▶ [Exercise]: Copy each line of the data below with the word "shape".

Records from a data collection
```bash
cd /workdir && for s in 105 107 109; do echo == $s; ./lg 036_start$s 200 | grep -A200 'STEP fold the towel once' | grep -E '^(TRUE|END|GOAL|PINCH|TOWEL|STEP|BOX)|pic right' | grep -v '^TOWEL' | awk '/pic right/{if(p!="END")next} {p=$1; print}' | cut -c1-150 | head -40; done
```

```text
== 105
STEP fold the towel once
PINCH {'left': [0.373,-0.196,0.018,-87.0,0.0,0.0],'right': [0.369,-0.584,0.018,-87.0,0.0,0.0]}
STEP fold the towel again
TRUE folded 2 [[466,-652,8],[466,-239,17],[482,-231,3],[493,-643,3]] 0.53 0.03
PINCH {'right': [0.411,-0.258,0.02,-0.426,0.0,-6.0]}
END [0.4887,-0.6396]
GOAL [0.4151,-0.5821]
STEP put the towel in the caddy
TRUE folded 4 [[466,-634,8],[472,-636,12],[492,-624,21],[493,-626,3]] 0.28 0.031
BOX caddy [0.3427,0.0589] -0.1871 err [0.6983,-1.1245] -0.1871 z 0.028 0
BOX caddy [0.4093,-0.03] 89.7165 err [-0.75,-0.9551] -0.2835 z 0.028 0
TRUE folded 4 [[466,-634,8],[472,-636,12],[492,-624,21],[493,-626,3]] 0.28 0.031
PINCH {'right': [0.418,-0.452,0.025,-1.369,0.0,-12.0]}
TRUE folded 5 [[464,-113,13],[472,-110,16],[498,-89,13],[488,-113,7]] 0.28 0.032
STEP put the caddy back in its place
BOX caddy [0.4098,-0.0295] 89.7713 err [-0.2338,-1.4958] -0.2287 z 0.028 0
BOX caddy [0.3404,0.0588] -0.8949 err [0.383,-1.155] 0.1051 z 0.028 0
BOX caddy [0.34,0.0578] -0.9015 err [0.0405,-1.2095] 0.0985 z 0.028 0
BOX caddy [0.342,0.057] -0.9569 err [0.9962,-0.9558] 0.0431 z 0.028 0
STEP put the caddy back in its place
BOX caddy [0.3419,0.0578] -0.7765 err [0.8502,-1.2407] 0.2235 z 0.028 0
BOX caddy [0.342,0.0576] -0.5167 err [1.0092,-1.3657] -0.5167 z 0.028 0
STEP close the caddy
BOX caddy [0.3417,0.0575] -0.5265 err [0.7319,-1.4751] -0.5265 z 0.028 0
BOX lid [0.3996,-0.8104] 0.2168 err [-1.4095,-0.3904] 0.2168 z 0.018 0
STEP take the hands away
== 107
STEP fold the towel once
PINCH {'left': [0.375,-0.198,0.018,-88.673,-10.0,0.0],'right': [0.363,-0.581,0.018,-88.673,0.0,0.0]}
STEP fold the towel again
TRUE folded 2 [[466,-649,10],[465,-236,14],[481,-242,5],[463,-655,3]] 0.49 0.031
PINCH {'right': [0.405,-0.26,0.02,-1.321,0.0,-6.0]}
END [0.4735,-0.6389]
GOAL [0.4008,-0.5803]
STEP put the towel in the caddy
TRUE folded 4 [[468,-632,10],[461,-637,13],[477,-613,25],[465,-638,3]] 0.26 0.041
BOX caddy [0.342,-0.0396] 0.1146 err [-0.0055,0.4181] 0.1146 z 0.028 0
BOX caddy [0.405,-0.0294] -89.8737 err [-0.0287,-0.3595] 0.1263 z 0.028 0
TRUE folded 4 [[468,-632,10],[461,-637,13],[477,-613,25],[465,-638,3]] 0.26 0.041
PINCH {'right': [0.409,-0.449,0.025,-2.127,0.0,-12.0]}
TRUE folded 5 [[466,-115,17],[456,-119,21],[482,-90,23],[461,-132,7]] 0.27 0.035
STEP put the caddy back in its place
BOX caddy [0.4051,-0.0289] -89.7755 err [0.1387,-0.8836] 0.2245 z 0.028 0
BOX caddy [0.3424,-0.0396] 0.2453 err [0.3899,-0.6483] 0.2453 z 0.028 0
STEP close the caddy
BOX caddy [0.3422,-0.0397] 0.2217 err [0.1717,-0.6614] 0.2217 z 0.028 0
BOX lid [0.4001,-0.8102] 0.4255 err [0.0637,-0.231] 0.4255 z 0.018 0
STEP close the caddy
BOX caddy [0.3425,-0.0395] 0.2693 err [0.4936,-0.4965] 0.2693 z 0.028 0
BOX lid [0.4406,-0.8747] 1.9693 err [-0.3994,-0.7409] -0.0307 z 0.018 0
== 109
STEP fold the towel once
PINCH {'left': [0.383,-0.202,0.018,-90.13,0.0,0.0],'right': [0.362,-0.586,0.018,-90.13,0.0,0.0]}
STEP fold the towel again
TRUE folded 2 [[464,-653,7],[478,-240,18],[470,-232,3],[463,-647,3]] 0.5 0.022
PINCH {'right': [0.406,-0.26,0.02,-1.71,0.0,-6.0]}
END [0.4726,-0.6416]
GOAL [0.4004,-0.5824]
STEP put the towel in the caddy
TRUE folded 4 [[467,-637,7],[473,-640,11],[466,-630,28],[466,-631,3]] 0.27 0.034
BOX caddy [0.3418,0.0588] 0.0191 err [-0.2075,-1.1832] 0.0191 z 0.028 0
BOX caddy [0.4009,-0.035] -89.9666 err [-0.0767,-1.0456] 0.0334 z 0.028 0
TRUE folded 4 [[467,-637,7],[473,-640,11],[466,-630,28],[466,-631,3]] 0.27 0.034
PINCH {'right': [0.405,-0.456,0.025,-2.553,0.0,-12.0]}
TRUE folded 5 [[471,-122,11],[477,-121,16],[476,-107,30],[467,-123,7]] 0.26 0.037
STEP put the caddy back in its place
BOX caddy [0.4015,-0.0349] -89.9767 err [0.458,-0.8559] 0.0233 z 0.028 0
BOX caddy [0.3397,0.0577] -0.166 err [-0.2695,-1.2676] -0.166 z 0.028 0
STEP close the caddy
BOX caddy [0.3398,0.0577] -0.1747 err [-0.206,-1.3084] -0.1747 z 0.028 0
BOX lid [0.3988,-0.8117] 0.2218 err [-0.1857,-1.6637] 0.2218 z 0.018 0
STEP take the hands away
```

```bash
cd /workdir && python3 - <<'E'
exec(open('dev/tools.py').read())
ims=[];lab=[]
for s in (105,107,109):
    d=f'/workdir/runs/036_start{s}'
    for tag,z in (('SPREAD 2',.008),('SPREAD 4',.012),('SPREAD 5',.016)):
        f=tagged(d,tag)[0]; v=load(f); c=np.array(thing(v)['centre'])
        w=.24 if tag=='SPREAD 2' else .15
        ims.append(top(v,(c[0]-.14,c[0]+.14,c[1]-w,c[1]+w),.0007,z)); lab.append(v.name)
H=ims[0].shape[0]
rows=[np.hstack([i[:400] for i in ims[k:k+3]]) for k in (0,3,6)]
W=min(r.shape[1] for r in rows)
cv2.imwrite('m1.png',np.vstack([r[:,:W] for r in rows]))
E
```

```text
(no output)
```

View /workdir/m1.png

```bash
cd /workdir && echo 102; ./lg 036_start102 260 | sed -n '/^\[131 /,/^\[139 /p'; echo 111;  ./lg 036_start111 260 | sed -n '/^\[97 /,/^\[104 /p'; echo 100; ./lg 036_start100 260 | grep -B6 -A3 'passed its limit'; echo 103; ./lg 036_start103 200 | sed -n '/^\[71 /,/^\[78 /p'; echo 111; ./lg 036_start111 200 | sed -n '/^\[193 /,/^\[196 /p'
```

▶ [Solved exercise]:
H=ims[0].shape[0]
W=min(r.shape[1] for r in rows)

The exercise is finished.